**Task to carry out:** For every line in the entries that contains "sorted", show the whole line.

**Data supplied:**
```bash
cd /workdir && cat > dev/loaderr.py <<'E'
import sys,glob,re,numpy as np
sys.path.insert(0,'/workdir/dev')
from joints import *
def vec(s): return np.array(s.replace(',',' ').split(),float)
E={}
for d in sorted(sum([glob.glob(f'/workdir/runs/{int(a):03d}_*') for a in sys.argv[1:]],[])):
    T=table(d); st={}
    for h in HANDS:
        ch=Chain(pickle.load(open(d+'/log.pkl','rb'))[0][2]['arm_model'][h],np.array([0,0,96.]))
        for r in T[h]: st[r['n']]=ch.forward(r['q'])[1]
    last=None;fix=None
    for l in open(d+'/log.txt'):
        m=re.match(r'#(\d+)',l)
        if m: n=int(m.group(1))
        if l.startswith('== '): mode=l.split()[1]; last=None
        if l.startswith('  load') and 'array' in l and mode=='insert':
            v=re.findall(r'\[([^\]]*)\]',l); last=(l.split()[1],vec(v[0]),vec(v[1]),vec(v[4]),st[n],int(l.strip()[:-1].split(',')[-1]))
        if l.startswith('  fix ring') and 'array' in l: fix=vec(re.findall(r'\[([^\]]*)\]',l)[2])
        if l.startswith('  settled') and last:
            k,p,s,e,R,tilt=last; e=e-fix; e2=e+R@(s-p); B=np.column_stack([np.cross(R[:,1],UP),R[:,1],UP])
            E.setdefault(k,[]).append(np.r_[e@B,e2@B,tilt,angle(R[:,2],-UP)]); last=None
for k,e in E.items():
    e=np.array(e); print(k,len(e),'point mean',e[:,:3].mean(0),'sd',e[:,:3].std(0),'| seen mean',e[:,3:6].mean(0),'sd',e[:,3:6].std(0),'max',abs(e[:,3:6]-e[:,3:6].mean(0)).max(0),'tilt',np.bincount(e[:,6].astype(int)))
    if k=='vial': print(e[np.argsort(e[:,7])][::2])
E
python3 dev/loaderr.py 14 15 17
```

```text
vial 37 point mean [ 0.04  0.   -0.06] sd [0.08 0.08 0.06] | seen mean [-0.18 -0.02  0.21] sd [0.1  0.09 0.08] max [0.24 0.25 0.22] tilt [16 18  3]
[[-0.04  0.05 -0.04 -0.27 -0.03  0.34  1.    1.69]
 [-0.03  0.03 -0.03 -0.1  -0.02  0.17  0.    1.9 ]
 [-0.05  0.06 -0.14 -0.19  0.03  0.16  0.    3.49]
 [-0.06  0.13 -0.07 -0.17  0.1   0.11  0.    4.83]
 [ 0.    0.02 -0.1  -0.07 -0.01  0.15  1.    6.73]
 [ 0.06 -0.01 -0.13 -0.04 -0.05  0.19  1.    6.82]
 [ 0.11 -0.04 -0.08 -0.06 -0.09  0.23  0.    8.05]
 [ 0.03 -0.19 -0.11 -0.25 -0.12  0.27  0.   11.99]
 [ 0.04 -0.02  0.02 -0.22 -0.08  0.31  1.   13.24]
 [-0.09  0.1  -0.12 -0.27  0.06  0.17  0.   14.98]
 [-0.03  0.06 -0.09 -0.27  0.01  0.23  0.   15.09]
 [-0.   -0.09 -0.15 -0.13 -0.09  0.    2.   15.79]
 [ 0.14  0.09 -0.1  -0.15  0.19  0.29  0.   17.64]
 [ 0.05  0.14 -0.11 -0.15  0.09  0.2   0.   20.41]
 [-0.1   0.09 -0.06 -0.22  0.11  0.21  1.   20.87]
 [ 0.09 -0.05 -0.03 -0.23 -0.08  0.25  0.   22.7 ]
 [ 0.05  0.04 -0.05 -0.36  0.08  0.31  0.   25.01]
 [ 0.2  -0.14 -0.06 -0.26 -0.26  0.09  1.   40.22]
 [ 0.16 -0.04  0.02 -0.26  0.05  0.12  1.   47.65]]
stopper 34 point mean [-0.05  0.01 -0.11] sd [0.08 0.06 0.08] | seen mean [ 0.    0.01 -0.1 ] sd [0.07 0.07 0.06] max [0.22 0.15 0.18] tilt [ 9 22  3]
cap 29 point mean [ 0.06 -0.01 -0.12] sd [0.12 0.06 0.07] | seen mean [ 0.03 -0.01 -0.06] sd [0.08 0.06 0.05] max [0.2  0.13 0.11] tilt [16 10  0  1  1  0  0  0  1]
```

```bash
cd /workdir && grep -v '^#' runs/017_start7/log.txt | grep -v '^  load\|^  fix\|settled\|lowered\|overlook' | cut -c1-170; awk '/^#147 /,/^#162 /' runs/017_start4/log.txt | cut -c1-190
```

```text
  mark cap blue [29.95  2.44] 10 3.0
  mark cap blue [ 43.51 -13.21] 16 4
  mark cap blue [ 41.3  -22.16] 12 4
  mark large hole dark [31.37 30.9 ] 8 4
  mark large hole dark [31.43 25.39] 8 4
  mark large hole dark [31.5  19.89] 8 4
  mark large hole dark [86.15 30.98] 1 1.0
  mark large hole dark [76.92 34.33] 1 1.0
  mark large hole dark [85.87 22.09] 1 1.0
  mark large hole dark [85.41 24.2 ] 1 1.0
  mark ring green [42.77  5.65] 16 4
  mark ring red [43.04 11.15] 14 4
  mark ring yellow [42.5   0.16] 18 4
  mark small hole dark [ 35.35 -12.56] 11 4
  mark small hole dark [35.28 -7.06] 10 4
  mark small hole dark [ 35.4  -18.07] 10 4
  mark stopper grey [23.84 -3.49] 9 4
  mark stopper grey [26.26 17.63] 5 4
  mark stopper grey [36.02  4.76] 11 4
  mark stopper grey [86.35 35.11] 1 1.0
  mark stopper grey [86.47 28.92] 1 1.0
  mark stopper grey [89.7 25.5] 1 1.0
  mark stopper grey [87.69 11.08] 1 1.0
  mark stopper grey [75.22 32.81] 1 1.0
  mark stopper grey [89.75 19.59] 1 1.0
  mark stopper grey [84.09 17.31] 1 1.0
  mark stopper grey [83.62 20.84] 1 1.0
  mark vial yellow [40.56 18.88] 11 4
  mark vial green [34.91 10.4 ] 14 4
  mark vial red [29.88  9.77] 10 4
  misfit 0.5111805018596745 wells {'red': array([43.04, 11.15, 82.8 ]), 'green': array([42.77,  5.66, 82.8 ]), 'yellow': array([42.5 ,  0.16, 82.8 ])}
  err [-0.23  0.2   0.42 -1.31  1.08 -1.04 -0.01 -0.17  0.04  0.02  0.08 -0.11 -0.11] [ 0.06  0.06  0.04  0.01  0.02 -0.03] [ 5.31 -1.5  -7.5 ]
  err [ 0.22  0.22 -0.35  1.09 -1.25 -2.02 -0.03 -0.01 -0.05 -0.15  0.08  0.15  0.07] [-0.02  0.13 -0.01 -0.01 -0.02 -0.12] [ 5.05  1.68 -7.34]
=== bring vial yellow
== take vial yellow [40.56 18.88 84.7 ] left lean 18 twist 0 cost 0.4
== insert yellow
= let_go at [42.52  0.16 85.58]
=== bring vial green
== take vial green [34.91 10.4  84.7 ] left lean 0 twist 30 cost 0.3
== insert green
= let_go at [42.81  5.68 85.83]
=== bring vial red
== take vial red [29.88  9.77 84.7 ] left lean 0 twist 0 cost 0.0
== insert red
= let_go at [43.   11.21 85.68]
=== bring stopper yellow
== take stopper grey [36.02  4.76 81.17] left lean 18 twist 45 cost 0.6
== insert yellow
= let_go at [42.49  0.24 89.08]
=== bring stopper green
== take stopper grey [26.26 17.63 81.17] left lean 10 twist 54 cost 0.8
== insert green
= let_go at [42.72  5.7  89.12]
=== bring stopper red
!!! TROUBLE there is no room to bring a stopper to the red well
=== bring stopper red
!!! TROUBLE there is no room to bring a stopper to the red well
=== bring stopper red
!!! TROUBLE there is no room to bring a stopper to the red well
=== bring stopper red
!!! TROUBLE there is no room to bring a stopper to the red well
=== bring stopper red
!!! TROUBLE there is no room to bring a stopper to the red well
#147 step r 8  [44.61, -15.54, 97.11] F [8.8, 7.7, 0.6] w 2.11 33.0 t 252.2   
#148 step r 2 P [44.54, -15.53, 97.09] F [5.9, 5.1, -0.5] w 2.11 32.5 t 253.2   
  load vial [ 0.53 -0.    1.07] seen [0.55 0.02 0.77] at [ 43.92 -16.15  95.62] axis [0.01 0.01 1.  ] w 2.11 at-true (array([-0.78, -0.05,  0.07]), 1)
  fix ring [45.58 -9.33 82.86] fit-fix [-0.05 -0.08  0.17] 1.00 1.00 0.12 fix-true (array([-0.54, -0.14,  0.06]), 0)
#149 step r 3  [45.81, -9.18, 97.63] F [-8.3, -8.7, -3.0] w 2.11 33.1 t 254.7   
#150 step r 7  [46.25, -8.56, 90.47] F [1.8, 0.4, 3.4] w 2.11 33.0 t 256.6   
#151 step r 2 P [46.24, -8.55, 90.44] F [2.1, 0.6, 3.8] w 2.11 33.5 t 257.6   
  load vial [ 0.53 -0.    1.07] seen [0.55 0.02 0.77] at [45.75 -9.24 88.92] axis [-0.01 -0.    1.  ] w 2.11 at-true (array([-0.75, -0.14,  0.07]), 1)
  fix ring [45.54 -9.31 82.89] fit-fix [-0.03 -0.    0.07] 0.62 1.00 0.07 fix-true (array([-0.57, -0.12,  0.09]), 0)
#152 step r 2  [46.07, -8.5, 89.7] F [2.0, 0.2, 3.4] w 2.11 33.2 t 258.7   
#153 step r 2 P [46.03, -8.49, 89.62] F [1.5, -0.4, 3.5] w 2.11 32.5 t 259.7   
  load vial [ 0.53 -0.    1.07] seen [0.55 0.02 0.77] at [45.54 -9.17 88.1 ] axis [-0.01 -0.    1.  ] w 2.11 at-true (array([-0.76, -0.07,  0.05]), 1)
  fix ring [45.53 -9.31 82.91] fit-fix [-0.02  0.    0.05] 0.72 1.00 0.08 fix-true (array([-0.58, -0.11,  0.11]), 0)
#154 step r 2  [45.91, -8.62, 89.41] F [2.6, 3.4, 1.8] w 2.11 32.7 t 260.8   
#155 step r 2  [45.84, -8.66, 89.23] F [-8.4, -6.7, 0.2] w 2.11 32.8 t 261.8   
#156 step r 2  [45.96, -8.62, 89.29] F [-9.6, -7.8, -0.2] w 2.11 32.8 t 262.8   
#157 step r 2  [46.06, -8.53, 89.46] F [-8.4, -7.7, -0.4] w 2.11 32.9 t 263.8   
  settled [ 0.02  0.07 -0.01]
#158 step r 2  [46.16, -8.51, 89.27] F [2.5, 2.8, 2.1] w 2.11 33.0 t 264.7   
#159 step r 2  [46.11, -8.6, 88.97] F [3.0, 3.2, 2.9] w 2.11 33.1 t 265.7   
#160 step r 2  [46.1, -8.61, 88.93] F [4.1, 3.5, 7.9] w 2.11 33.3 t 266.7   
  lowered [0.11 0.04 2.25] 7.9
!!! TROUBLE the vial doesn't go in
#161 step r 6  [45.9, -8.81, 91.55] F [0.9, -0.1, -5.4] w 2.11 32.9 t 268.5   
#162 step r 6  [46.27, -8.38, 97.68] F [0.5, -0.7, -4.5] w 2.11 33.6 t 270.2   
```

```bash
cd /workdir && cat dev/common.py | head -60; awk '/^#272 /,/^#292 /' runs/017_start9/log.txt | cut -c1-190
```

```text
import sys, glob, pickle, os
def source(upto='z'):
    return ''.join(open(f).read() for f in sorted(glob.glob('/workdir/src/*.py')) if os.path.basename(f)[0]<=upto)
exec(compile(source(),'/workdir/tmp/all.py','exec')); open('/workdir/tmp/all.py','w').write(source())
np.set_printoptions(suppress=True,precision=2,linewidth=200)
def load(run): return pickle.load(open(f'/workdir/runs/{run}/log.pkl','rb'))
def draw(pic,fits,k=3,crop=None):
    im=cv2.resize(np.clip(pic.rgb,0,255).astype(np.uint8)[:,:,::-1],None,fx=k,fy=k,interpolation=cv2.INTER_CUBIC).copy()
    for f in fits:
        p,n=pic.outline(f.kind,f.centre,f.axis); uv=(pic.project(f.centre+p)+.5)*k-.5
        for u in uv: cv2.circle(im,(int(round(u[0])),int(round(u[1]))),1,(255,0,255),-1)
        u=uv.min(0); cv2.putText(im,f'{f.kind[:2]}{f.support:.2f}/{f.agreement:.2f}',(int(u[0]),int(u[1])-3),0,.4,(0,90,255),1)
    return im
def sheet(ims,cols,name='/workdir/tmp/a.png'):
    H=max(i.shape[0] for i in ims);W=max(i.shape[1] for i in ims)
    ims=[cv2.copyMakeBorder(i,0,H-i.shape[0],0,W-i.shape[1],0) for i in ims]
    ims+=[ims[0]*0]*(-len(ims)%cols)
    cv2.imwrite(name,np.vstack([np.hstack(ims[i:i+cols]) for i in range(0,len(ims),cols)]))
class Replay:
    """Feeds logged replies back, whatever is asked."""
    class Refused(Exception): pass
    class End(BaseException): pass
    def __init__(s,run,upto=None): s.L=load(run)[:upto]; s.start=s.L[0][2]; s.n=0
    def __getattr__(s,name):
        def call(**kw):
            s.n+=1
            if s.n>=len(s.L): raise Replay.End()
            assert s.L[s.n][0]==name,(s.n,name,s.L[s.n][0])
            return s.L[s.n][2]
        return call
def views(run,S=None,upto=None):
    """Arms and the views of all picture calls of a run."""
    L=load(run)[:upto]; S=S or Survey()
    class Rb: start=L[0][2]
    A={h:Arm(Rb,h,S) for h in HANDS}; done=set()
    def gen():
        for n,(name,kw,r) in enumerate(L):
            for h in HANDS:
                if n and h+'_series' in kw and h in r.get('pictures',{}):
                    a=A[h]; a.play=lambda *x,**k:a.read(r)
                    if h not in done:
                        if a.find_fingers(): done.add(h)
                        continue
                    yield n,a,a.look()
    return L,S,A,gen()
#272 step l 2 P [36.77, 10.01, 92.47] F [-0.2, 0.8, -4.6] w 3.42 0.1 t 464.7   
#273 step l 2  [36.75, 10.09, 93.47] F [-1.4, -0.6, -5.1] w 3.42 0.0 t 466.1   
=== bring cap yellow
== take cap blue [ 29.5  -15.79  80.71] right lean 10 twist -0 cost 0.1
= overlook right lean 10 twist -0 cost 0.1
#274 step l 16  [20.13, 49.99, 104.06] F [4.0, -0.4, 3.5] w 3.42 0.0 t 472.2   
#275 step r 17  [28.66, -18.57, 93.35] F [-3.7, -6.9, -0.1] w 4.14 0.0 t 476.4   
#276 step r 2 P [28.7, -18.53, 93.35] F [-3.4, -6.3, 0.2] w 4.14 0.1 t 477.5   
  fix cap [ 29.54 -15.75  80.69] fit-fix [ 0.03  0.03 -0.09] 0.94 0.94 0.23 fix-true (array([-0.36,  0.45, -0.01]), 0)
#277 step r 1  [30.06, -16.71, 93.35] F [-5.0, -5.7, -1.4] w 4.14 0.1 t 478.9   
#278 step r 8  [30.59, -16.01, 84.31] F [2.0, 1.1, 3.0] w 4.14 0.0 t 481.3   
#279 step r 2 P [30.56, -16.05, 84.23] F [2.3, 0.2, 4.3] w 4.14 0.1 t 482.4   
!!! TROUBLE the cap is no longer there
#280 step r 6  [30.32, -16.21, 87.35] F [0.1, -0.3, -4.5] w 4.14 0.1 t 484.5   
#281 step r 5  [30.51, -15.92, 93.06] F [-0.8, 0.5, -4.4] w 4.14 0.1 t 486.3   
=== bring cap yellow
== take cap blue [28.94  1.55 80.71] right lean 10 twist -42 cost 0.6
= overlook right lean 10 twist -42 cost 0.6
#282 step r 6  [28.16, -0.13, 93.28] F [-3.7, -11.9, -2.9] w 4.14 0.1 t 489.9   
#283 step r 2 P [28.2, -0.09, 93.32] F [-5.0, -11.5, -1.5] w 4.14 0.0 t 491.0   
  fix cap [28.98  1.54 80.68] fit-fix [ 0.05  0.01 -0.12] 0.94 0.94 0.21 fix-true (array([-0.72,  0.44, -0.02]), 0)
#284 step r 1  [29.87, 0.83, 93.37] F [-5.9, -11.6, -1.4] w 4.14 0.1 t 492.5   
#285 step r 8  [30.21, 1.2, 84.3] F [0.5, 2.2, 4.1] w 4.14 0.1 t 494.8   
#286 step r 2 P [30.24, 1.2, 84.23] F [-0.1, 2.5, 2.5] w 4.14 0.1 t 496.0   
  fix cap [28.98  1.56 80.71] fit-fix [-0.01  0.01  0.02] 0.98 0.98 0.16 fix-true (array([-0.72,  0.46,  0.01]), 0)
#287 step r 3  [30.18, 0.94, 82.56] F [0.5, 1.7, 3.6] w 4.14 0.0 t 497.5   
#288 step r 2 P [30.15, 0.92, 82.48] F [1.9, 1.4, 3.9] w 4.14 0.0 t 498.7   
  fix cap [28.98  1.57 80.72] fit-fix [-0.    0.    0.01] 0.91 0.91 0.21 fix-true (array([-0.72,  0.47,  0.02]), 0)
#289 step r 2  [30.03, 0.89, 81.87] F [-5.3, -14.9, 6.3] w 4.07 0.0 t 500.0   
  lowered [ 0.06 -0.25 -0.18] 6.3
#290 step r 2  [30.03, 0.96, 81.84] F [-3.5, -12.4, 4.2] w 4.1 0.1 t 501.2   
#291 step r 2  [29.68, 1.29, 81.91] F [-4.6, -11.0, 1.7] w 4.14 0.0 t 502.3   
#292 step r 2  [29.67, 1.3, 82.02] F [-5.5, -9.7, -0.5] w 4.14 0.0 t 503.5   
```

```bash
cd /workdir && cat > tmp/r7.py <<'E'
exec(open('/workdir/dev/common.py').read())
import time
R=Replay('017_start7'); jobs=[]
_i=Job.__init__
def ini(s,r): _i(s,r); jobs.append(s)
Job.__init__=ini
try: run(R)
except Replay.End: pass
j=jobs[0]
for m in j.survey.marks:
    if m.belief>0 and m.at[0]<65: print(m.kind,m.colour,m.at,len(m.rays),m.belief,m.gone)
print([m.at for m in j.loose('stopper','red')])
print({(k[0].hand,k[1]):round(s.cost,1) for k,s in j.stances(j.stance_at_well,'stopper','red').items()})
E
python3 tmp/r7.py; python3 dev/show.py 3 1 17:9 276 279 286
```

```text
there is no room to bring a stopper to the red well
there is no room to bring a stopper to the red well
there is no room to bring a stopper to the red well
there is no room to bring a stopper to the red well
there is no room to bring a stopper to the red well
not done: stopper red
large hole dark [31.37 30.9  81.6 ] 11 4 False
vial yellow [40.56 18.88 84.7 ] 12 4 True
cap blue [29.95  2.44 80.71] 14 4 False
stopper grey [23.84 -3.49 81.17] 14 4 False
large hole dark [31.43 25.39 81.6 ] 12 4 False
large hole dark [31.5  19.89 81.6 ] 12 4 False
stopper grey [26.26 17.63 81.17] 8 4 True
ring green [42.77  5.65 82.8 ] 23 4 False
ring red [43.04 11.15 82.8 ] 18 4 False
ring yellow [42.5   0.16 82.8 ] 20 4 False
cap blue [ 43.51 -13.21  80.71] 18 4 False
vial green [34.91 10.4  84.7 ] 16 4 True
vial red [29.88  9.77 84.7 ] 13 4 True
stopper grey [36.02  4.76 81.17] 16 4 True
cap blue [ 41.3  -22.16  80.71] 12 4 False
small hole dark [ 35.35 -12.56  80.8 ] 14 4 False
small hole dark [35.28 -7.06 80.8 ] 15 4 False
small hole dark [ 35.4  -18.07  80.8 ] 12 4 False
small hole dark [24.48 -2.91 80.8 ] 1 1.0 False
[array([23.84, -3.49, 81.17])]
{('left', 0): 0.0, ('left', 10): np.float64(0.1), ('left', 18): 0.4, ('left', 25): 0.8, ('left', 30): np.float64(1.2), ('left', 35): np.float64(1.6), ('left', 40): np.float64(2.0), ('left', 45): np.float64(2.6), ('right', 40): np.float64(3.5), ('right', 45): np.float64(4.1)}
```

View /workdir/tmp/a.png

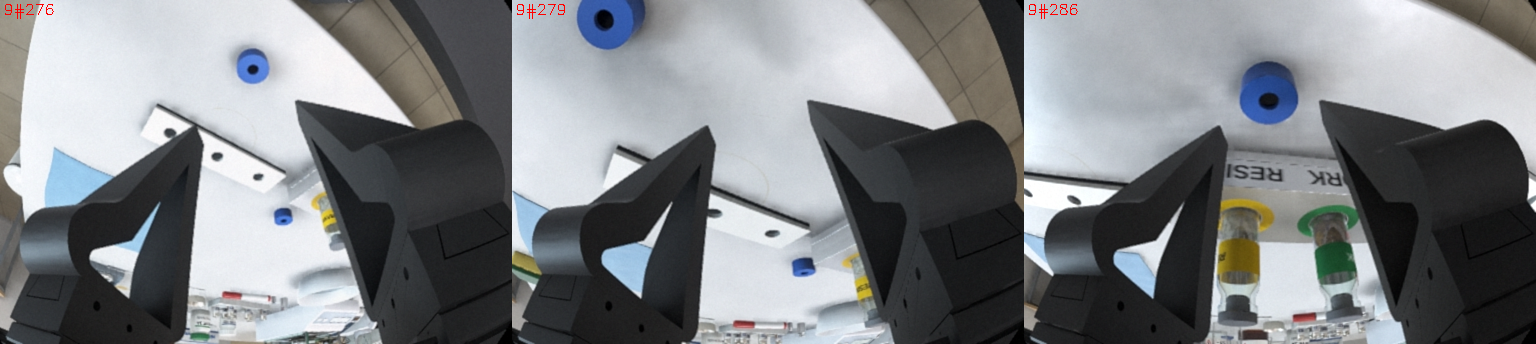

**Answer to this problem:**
for d in sorted(sum([glob.glob(f'/workdir/runs/{int(a):03d}_*') for a in sys.argv[1:]],[])):
    return ''.join(open(f).read() for f in sorted(glob.glob('/workdir/src/*.py')) if os.path.basename(f)[0]<=upto)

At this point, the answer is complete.